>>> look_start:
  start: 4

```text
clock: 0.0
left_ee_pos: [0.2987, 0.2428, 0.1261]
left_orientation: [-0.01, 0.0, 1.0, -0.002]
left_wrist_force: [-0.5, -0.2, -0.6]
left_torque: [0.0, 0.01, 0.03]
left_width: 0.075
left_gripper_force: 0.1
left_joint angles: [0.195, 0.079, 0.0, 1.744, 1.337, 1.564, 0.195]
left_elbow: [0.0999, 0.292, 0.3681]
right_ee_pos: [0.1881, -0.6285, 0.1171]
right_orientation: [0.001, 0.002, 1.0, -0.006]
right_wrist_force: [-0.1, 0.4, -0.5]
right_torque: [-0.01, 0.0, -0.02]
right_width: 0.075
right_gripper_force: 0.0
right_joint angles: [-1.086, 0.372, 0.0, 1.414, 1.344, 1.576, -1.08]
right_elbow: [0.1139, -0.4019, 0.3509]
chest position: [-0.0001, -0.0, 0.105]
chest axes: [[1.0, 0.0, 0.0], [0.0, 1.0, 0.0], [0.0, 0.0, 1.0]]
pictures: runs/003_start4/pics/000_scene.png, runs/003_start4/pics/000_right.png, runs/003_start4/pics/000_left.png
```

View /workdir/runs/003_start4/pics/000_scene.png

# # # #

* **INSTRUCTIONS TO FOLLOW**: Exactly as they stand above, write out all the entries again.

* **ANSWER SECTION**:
>>> look_start:
  start: 4

```text
clock: 0.0
left_ee_pos: [0.2987, 0.2428, 0.1261]
left_orientation: [-0.01, 0.0, 1.0, -0.002]
left_wrist_force: [-0.5, -0.2, -0.6]
left_torque: [0.0, 0.01, 0.03]
left_width: 0.075
left_gripper_force: 0.1
left_joint angles: [0.195, 0.079, 0.0, 1.744, 1.337, 1.564, 0.195]
left_elbow: [0.0999, 0.292, 0.3681]
right_ee_pos: [0.1881, -0.6285, 0.1171]
right_orientation: [0.001, 0.002, 1.0, -0.006]
right_wrist_force: [-0.1, 0.4, -0.5]
right_torque: [-0.01, 0.0, -0.02]
right_width: 0.075
right_gripper_force: 0.0
right_joint angles: [-1.086, 0.372, 0.0, 1.414, 1.344, 1.576, -1.08]
right_elbow: [0.1139, -0.4019, 0.3509]
chest position: [-0.0001, -0.0, 0.105]
chest axes: [[1.0, 0.0, 0.0], [0.0, 1.0, 0.0], [0.0, 0.0, 1.0]]
pictures: runs/003_start4/pics/000_scene.png, runs/003_start4/pics/000_right.png, runs/003_start4/pics/000_left.png
```

View /workdir/runs/003_start4/pics/000_scene.png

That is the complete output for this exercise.